Breach of Duty of Care for Failure to Investigate Harassment Claim

LAURENCE FAUTH
REPRESENTING INTERNATIONAL CIVIL SERVANTS SINCE 2002


APRIL 2008 – TIPS AND INFORMATION NEWSLETTER

International organizations are obligated by dint of their written regulations and rules (and according to general principles of law) to investigate allegations of harassment reported to the administration. According to the ILO Administrative Tribunal, the failure to investigate harassment charges constitutes a breach of good faith which deprives the staff member from proving the allegations. In Judgment No. 2654 (103rd session), the staff member’s two-year contract was not extended following an extended period of sick leave. She challenged the decision as part of the moral harassment she suffered by the actions of her supervisor, which had not been investigated by the administration. The internal appeals board recommended an award of six months salary for failure to investigate the harassment charges. The Director General agreed to follow the recommendation. The ILO Administrative Tribunal awarded an additional 18 months of salary (for a total of 2 years) for the breach of good faith.

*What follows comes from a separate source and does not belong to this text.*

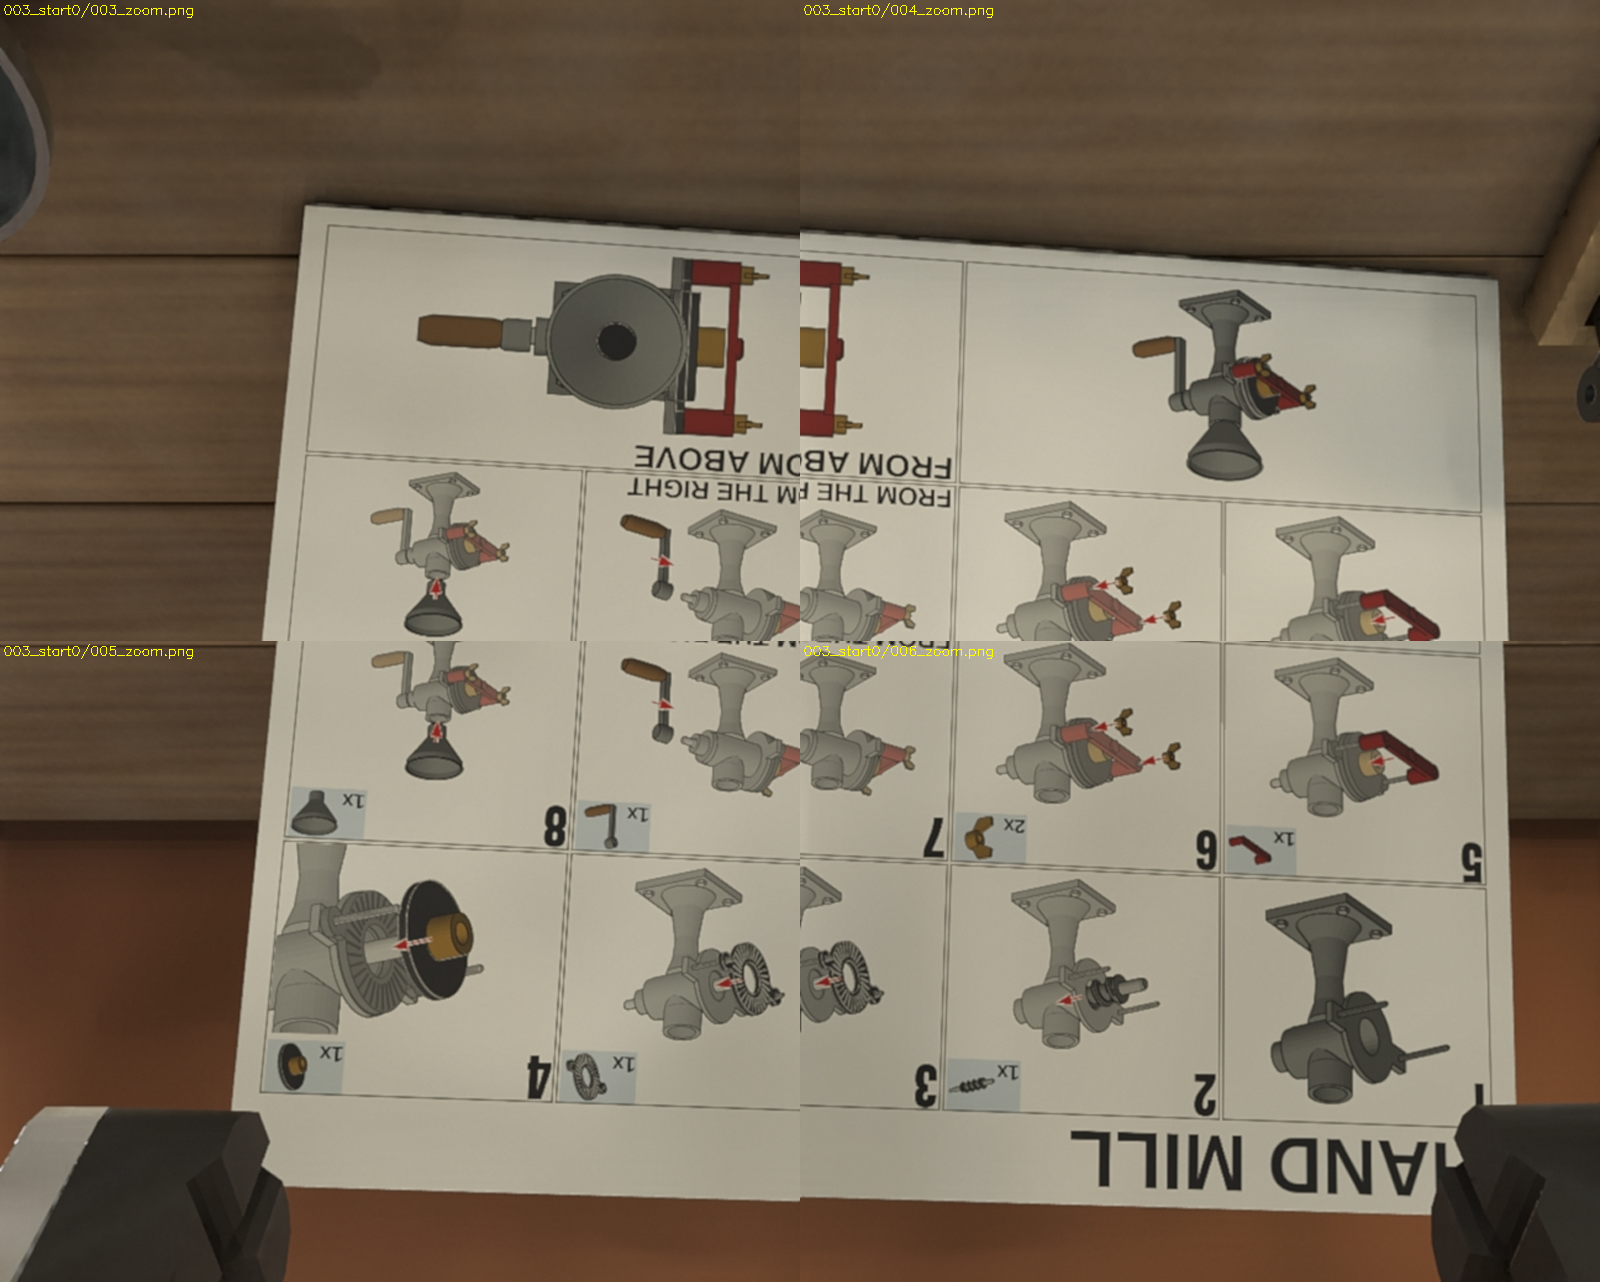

The United Nations recently announced that Secretary-General Ban Ki-moon approved the appointment of the first four (4) members of a new body (Internal Justice Council) that will advise on the overhaul of the United Nations‘ internal justice system. The five-member Council will consist of a staff representative, a management representative and two distinguished external jurists, one nominated by the staff and one by management, all of whom have been approved. The chair will be chosen by these four. The two members nominated by staff are Jenny Clift of Australia, a Vienna-based senior legal officer with the International Trade Law Division of the Office of Legal Affairs and Geoffrey Robertson of the United Kingdom and Australia, who served as the first President of the UN Special Court for Sierra Leone. The two members nominated by management are Maria Vicien-Milburn of Argentina, Director of the General Legal Division of the OLA, and Sinha Basnayake of Sri Lanka, who previously served in the same position and has since served the Organization in various advisory capacities on legal and administrative issues. These four will choose a distinguished juror to act as chair. The Council will advise the General Assembly on suitable candidates for the positions of judges on the future UN Dispute Tribunal and the UN Appeals Tribunal, draft a code of conduct for the judges, and provide its views on the implementation of the new system to the Assembly.


The ILO Administrative Tribunal will hold its 105th session from 28 April 2008 to 16 May 2008 where it will consider and decide some 50 appeals. It will make its decisions public on Wednesday 9 July 2008.